R.A.J. Trio: sperimentare sì ma con garbo
[MUSICA]
ROMA- immaginare uno spazio bianco, grezzo. Stendere un substrato di note, poi ripercorrere a ritroso quel viaggio musicale e costruire un secondo livello sonoro che interseca elementi tribali a miscele elettroniche.

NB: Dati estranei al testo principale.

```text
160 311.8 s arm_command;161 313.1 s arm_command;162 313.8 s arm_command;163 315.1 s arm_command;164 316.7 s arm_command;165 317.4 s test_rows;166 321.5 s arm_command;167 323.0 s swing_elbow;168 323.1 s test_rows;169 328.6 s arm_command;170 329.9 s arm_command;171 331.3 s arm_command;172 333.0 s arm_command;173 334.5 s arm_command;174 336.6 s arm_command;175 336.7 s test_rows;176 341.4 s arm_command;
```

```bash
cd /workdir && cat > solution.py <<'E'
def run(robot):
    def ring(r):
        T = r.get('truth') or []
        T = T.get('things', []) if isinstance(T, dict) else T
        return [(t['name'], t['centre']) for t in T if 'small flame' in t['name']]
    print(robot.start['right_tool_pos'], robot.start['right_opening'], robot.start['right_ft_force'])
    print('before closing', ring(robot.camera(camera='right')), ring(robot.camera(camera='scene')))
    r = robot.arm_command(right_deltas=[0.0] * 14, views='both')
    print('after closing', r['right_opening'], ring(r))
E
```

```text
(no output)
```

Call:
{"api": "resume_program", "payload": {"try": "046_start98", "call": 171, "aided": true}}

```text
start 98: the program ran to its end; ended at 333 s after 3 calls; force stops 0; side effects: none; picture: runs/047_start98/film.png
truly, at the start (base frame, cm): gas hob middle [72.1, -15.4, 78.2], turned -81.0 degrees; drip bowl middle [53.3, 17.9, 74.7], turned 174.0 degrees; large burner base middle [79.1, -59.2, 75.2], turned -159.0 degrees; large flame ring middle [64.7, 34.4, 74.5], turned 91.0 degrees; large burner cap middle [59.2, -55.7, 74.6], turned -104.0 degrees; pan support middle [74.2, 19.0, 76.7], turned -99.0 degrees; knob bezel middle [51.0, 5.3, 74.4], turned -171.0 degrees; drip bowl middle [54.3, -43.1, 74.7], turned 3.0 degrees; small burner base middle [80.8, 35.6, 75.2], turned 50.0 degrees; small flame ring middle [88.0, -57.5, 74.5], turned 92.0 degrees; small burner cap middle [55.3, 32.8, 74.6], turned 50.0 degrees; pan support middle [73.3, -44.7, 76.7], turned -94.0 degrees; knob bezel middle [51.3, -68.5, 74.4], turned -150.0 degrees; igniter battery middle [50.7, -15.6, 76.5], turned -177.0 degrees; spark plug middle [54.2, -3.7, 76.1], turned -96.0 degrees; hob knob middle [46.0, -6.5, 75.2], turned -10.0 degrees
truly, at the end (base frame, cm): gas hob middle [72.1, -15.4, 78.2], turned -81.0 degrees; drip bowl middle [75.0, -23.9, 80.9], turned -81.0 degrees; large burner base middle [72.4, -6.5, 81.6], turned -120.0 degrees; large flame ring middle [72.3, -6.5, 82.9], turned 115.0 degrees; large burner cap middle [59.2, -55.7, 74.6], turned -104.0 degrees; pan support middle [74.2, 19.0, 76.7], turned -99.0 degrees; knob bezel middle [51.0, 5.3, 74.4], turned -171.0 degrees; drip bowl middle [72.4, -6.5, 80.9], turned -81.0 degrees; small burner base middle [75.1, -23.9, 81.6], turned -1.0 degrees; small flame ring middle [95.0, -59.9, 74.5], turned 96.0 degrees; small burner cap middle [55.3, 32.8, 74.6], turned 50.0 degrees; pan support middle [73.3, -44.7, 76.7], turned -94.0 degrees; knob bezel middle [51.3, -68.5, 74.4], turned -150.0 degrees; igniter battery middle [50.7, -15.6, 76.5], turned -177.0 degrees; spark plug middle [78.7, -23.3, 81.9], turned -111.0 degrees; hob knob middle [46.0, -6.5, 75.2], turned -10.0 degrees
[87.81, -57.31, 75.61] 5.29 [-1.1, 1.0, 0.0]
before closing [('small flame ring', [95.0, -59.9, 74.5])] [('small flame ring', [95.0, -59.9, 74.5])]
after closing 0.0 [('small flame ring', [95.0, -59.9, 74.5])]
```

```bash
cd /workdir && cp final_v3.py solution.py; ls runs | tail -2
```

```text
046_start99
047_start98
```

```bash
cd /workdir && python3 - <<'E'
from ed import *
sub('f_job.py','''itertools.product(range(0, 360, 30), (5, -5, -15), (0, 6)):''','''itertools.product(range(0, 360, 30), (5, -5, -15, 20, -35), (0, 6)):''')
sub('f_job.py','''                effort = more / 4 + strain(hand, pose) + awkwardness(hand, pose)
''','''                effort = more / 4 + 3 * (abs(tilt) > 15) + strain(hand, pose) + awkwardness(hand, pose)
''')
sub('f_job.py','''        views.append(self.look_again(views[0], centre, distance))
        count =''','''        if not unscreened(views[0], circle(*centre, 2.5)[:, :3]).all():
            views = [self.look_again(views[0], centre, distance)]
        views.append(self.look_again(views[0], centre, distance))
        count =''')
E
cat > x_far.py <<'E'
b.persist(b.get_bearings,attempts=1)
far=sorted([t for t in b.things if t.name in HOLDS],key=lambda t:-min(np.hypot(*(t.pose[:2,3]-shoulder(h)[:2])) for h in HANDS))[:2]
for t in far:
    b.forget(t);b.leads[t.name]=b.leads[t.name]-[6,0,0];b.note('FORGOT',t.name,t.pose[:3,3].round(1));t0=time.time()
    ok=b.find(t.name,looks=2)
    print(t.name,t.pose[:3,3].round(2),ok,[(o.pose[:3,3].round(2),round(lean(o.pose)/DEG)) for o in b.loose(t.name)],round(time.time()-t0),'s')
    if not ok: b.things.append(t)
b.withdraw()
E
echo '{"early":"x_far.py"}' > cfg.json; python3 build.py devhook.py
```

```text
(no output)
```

E’ il percorso a bivi disegnato in musica che Michele Rabbia, Antonio Jasevoli e Marcello Allulli hanno presentato all’Auditorium Parco della Musica di Roma lo scorso 12 ottobre. R.A.J. Trio è il disco che raccoglie in digitale un incontro di tre fuoriclasse della musica nostrana. Il viaggio nei meandri dell’avanguardia e della sperimentazione sonora prende vita all’interno del Teatro Studio, raccolta anticamera, timpano capacitivo di momenti surreali. Sebbene il Trio sprigioni forme musicali nuove, al limite tra il rumorismo sfrenato e la sperimentazione assoluta, il percorso offre validi momenti di sostegno per gli ascoltatori meno avvezzi. In realtà si scopre, nota per nota, un viaggio nell’intimità della musica e dei sentimenti.
Le tensioni giungono vorticose quando il Trio svolge un tessuto fatto di elettronica e vibrazioni armoniche, ma porta alla distensione con note ben calibrate, dolci, persino melodiche. Il funambolismo di Michele Rabbia, batterista che affonda nella ricerca quasi spasmodica il suo credo musicale, dichiara apertamente il suo amore per la comunicazione visiva, oltre che sonora. La ritmica incessante, a volte costruita sui vuoti, miscela sapientemente oggetti che parlano del loro rumore: catene, tubi di plastica risuonano assieme con le movenze ipercinetiche del musicista. La chitarra di Jasevoli è l’incanto dell’arpeggio soave e lo stridio delle corde, presagio di un momento sonoro che riporta alla mente il fluire della musica e dei suoni industriali. Il Sax di Allulli si inserisce tra le partiture quasi fosse voce di basso e di tastiere, quasi fosse l’archetipo del progetto. Per chi cerca sempre qualche assonanza, il tragitto potrebbe seguire alcune orme sparse di John Zorn, oppure sentori degli intrecci cosmici di Joe Zawinul e i suoi Syndicate.
Ma è l’elettronica che irrompe spesso e che soggiace come filo conduttore del progetto. A volte suonata con isteria, a volte come sospensione dalle dissonanze e per l’occasione spunta una felpa rossa che Michele Rabbia indossa come feticcio per entrare nel mondo dei DJ e della “generazione laptop”. Quando meno te lo aspetti risuona una chitarra classica, ossigeno per far riprendere fiato ai meno allenati. Ma quanto lo strumento classico sta dentro il viaggio, è sensazione più unica che rara. Solo verso la fine, cinquanta minuti con tanti sorrisi sotto i baffi, ci si accorge che la sperimentazione intrisa con il jazz e il tribale rappresenta tante piccole luci che guidano l’ascoltatore, sono ganci di sicurezza perché non ci si perda. E ti lascia quel sapore in bocca, giusto così, per poter tornare a casa con qualche melodia nella testa e quella voglia, strana, di ascoltare almeno un altro assaggio/passaggio. E lo porto con me nella tasca, così la prossima volta sarà un nuovo viaggio.